26 May 2025 • Kulit
Luka hipertrofik pasca acne merupakan masalah dermatologis yang umum dijumpai dan dapat secara signifikan menurunkan kualitas hidup pasien. Prevalensi kondisi ini cukup tinggi, dengan studi menunjukkan bahwa sekitar 23.80–26.94% pasien dengan bekas luka acne mengembangkan pathological scars (PSs), termasuk luka hipertrofik. Meskipun luka hipertrofik pasca acne lebih jarang terjadi dibandingkan bekas luka atrofi (yang mencapai 80-90% kasus), proporsinya tetap signifikan dan memerlukan perhatian klinis.

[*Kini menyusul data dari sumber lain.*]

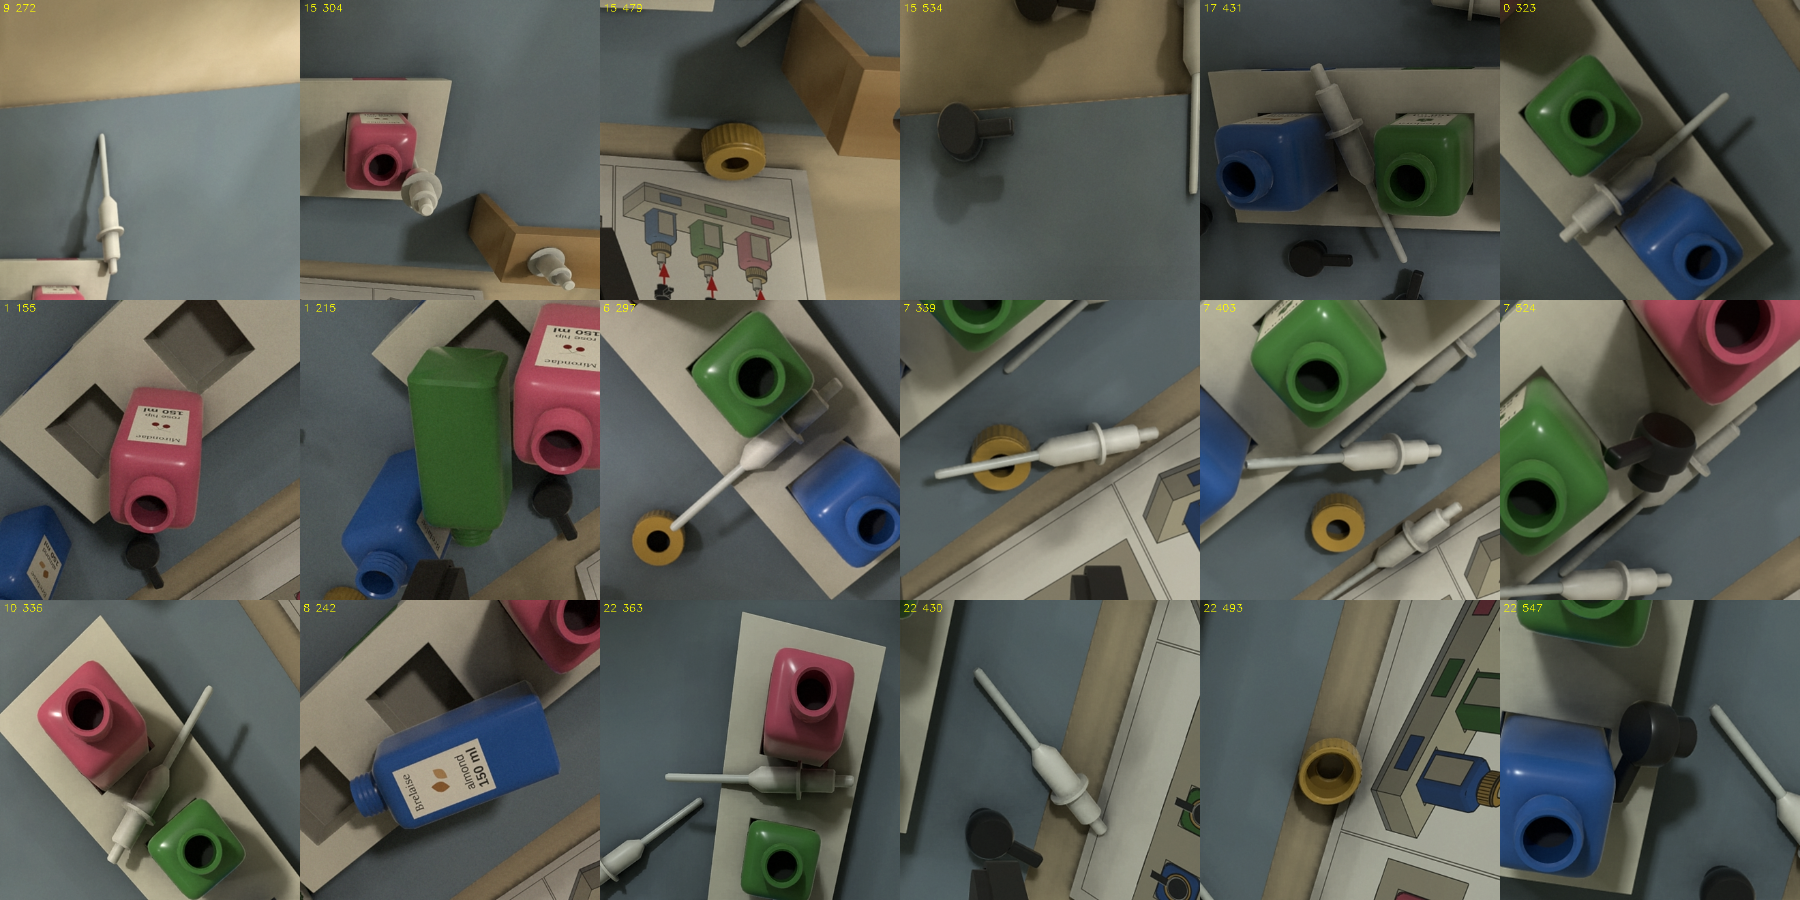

Dampak psikologis dari bekas luka ini tidak dapat diabaikan, karena dapat menyebabkan penurunan kepercayaan diri, masalah dalam kehidupan sosial, dan gangguan emosional. Mengingat tingginya prevalensi dan potensi dampak negatifnya, dokter umum memegang peranan penting dalam mengenali dan melakukan penanganan awal yang tepat pada kondisi ini.
Artikel ini bertujuan untuk memberikan panduan berbasis bukti dari literatur ilmiah yang terindeks di PubMed mengenai diagnosis dan tata laksana awal luka hipertrofik pasca acne, sehingga dokter umum dapat memberikan pelayanan yang optimal kepada pasien mereka.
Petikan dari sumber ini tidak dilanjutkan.